Spoken: Why don’t you come into my kitchen

She’s a kindhearted lady. She studies evil all the time
She’s a kindhearted woman. She studies evil all the time

Squeeze my lemon ’til the juice runs down my leg
Squeeze it so hard, I’ll fall right out of bed
Squeeze my lemon, ’til the juice runs down my leg

Spoken: I wonder if you know what I’m talkin’ about

Oh, but the way that you squeeze it girl
I swear I’m gonna fall right out of bed

She’s a good rider
She’s my kindhearted lady
I’m gonna take my rider by my side
I said her front teeth are lined with gold
She’s gotta mortgage on my body, got a lien on my soul
She’s my brownskin sugar plum…

Led Zeppelin – Misty Mountain Hop

The song really kicks in when John Bonham enters. The song was released as the B side to Black Dog. Misty Mountain Hop didn’t chart but Black Dog did peak at #15 in the Billboard 100 in 1972. Led Zeppelin didn’t like releasing singles and only had 10 songs in the Billboard 100. They wanted fans to buy the complete album and listen to it in context with the other songs.

Led Zeppelin wrote and recorded this at Headley Grange, a mansion with a recording studio in Hampshire, England, where the band sometimes lived. Jimmy Page wrote the song one night while the rest of the band was sleeping.

The song was off the classic Let Zeppelin IV album that was also known as ZoSo, Ruins, 4 Symbols, and Untitled.

This song was about a love-in happening near London that the police came and broke up. Robert Plant said : “It’s about a bunch of hippies getting busted, about the problems you can come across when you have a simple walk in the park on a nice sunny afternoon. In England, it’s understandable, because wherever you go to enjoy yourself, ‘Big Brother’ is not far behind.”

From Songfacts

The Misty Mountains are in Wales. They are referred to in J.R.R. Tolkien’s The Return Of The King. Plant is a big fan of Tolkien and used references to the Lord Of The Rings series from time to time.

This begins with John Paul Jones playing electric piano.

Robert Plant found himself drawn to Wales and eventually settled in Worcestershire, England, near the Welsh border. “I missed the misty mountains – the wet Welsh climate,” he told Rolling Stone in 2017. “I like weather people run away from.”

The band performed this at the Atlantic Records 40th anniversary concert in 1988 with Jason Bonham sitting in on drums for his late father. They played it again with Jason at the 21st birthday party for Robert Plant’s daughter Carmen, and again in 2007 at a London benefit concert for the Ahmet Ertegun education fund.

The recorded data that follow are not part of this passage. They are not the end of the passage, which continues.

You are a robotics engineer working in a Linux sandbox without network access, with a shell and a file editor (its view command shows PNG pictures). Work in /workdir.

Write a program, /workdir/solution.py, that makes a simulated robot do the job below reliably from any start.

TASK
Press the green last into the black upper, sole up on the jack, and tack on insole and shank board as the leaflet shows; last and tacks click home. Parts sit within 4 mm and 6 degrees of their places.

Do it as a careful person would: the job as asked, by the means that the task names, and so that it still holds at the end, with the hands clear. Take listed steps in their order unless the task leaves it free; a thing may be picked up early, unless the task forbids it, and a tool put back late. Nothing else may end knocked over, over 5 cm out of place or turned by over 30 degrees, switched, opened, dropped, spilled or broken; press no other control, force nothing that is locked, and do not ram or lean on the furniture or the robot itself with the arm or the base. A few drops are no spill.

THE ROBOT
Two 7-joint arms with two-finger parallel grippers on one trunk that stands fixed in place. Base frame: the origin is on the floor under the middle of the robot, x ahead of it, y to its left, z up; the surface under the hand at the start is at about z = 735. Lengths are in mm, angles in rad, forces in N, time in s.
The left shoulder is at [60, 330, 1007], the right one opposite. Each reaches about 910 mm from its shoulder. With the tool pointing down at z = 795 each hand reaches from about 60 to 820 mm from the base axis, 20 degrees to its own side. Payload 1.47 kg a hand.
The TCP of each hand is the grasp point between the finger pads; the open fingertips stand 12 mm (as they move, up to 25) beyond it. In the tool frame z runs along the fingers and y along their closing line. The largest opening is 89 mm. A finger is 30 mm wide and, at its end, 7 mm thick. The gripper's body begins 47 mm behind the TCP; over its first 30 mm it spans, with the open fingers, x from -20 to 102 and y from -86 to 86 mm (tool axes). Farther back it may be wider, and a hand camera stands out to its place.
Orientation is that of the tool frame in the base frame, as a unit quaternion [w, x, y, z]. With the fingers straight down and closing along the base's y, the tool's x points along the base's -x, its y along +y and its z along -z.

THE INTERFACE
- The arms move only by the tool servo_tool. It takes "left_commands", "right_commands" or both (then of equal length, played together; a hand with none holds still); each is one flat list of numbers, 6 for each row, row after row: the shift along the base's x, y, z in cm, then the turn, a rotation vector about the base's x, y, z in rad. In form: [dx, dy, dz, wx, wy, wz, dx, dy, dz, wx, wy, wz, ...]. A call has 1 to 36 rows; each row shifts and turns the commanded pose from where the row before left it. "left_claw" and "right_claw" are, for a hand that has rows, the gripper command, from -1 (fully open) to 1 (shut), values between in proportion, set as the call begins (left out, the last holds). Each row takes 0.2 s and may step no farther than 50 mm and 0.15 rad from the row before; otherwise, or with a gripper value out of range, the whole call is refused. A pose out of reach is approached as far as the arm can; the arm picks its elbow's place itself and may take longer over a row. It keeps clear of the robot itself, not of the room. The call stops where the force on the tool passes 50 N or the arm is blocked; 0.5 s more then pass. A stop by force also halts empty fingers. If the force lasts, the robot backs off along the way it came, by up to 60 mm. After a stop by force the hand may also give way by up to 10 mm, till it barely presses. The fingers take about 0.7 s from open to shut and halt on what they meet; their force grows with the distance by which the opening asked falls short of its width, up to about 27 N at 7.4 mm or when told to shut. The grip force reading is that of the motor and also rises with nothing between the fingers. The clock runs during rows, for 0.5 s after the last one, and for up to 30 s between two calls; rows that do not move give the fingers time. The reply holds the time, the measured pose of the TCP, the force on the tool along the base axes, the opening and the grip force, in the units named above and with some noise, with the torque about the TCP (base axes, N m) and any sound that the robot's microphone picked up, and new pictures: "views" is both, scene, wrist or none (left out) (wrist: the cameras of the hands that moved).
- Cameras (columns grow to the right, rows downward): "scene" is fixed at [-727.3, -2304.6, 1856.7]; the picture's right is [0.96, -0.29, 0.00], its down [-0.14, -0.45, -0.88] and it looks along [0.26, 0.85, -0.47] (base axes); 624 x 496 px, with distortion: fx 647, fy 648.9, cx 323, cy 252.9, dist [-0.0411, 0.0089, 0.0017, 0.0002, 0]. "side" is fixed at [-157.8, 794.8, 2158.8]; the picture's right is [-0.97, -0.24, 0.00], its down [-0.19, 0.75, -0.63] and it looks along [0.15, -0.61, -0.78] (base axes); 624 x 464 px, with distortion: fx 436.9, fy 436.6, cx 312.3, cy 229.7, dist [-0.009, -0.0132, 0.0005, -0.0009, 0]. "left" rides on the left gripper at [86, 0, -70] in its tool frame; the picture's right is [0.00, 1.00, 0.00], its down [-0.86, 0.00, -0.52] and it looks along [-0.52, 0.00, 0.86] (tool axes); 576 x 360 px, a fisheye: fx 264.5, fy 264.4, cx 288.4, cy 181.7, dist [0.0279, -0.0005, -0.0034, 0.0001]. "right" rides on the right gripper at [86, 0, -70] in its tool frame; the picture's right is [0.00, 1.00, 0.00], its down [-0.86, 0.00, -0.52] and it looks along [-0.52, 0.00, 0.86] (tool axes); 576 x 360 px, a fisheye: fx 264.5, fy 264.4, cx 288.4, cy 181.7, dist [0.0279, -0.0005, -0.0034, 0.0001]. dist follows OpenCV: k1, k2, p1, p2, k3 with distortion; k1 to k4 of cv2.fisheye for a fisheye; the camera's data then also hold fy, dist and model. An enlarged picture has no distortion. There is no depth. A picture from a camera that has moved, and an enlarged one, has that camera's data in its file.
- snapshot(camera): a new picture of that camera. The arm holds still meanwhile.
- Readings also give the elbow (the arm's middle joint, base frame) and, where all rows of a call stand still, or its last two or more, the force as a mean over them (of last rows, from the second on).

The 4 Non Blondes recorded this for the 1995 Led Zeppelin tribute album Encomium. It was one of the last songs 4 Non Blondes recorded. They broke up while they were recording their second album.

Misty Mountain Hop

Walkin’ in the park just the other day Baby
What do you what do you think I saw?
Crowds of people sittin’ on the grass with flowers in their hair said
“Hey Boy do you want to score?”

And you know how it is;
I really don’t know what time it was woh oh
So I asked them if I could stay awhile.
I didn’t notice but it had got very dark and I was really

Really out of my mind.
Just then a policeman stepped up to me and asked us said,
“Please, hey, would we care to all get in line,
Get in line.”

Well you know,
They asked us to stay for tea and have some fun,
Oh, oh, he said that his friends would all drop by, ooh.
Why don’t you take a good look at yourself and describe what you see,

And Baby, Baby, Baby, do you like it?
There you sit, sitting spare like a book on a shelf rustin’
Ah, not trying to fight it.
You really don’t care if they’re coming, oh, oh,

I know that it’s all a state of mind, ooh.
If you go down in the streets today, Baby, you better,
You better open your eyes.
Folk down there really don’t care, really don’t care,

Don’t care, really don’t
Which, which way the pressure lies,
So I’ve decided what I’m gonna do now.
So I’m packing my bags for the Misty Mountains

Where the spirits go now,
Over the hills where the spirits fly, ooh, I really don’t know.

Led Zeppelin – Night Flight

I once read where a critic said “Night Flight” was a song that would have fit nicely on a Stones album.  I have to agree with him because I can see that.

Led Zeppelin first recorded this song in 1971. it was intended for Led Zeppelin 4, but was put on Physical Graffiti to fill the double album. Most of this song was written by Led Zeppelin’s bass player, John Paul Jones, who is listed first on the writing credits. It is one of the few Led Zeppelin songs with no guitar solo. It is also credited to Jimmy Page and Robert Plant.

When I listen to Physical Graffiti I always make sure I give this one a listen. This song was not released as a sing because Zeppelin didn’t do that much at all…but I always thought it should have been.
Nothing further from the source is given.